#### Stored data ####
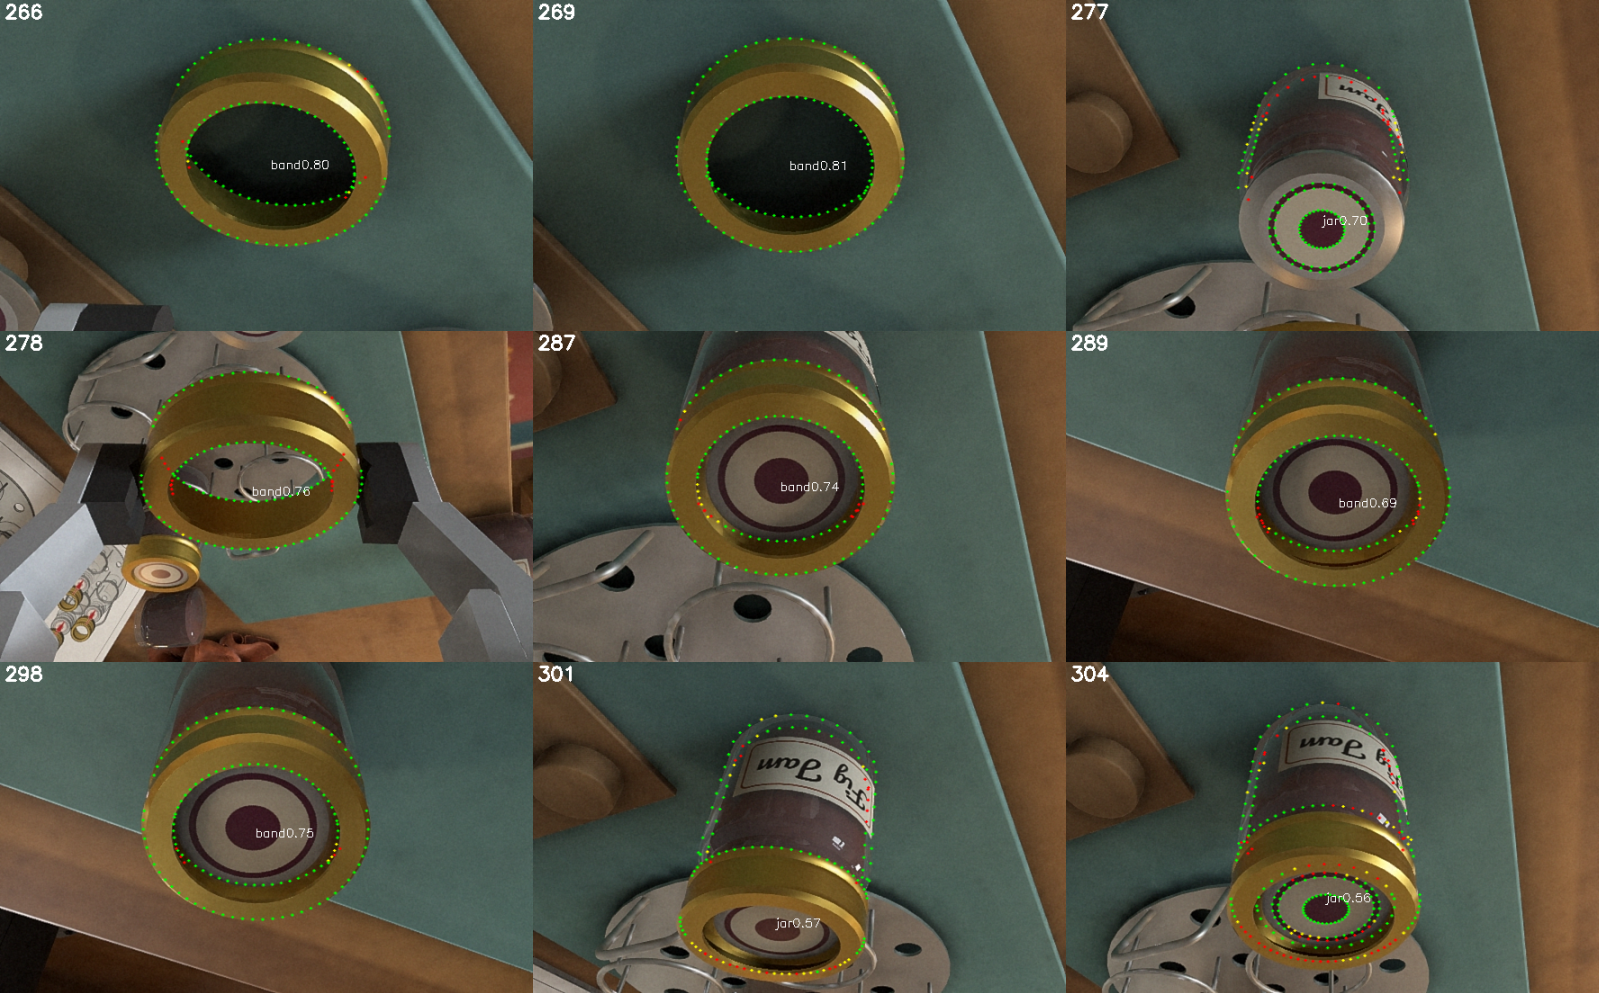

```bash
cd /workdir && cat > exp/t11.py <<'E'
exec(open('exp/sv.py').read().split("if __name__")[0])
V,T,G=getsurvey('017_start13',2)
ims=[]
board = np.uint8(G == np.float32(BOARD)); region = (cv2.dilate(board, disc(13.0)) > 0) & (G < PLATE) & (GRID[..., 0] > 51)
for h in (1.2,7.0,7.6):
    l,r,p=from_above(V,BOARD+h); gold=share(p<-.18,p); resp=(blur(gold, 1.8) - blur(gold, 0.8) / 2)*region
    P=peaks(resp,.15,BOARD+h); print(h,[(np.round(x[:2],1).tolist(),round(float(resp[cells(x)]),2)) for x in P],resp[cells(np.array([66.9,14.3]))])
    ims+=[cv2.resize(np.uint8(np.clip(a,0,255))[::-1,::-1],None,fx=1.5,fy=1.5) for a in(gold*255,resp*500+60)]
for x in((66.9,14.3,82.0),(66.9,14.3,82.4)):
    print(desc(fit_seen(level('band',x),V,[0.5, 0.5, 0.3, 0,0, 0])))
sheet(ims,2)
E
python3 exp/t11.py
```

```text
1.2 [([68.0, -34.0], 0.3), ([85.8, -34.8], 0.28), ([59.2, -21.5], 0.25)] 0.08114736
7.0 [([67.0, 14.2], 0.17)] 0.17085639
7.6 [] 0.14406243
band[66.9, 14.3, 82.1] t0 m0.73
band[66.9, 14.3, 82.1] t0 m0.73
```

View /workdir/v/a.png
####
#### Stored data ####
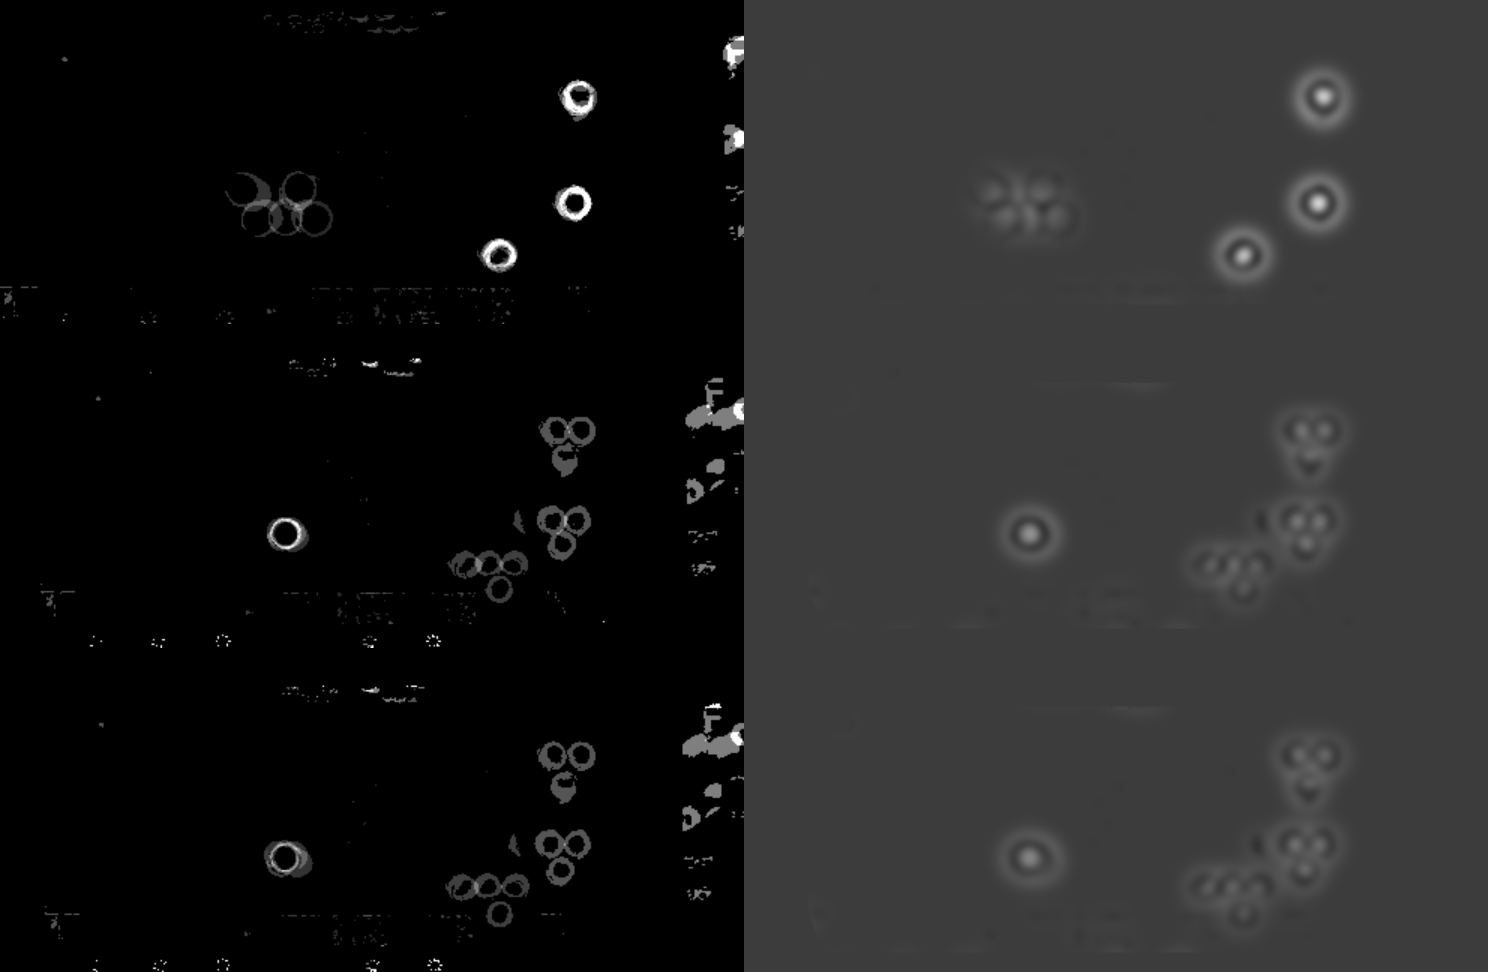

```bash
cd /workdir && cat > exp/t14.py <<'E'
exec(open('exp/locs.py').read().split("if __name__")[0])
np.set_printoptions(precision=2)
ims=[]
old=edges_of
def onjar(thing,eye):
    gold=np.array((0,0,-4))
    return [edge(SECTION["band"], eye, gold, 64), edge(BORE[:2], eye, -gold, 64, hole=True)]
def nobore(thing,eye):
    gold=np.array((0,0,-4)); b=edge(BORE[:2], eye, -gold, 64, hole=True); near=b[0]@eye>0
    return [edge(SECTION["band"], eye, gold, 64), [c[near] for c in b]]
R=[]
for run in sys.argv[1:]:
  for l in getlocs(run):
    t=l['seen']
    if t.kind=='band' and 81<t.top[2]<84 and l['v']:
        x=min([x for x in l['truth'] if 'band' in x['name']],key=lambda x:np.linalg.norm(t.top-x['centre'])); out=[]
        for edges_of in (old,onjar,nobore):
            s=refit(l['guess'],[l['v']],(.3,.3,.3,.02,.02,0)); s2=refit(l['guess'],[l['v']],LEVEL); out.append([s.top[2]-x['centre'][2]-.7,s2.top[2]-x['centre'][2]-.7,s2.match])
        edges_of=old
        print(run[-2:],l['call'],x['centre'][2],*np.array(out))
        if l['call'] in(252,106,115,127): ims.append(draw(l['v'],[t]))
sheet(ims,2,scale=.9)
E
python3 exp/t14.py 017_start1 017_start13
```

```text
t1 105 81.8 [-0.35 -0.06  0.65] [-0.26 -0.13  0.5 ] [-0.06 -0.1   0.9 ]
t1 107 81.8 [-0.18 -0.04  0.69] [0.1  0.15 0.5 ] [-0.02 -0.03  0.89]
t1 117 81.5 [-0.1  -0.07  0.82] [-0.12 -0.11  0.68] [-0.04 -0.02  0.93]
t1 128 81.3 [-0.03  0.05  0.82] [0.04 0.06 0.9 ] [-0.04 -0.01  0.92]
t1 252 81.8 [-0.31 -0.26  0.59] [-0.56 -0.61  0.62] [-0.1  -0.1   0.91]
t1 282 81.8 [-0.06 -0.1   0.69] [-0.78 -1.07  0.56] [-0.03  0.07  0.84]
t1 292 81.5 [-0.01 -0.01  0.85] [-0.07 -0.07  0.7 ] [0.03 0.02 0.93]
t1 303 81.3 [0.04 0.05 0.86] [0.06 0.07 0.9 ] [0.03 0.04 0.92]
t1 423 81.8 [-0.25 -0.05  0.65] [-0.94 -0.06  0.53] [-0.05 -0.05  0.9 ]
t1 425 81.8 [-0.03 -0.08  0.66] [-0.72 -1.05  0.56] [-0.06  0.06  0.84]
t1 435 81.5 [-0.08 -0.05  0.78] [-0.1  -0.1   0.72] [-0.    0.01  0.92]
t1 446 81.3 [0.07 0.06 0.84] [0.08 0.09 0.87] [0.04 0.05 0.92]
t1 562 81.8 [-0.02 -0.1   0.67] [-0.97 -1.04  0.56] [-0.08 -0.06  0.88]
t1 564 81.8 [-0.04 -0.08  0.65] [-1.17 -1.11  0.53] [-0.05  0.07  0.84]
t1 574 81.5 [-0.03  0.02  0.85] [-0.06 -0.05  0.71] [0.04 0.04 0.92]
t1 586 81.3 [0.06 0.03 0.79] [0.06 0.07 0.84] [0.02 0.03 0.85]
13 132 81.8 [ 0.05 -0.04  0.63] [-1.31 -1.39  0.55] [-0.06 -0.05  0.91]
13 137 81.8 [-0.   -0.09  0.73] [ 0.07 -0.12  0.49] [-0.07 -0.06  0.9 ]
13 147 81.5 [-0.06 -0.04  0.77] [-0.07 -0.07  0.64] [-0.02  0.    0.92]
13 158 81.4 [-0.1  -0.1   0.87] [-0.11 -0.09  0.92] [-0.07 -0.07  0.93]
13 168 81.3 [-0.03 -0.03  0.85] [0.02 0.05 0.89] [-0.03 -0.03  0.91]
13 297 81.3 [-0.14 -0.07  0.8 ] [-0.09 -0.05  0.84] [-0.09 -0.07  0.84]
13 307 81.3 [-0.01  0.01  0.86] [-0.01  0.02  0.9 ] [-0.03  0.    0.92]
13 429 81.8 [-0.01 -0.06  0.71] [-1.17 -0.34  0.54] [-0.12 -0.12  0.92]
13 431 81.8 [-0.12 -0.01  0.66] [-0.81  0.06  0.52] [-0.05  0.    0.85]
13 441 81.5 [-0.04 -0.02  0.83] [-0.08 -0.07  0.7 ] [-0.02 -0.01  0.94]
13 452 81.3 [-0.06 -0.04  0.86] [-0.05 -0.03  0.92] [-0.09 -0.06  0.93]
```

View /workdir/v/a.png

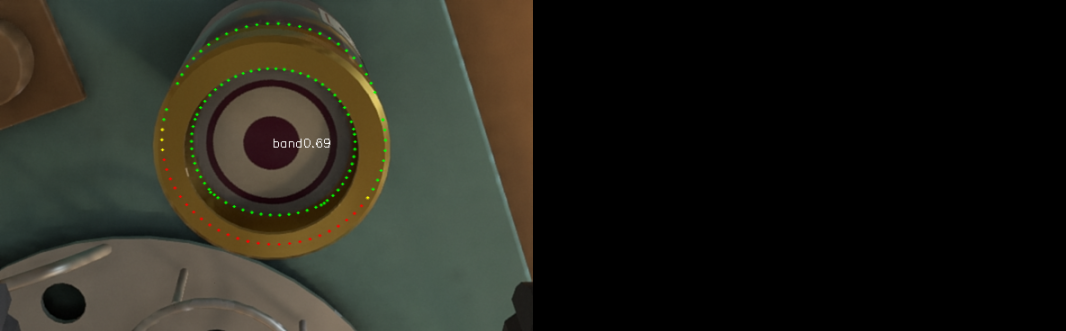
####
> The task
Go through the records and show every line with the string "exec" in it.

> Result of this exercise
exec(open('exp/sv.py').read().split("if __name__")[0])
exec(open('exp/locs.py').read().split("if __name__")[0])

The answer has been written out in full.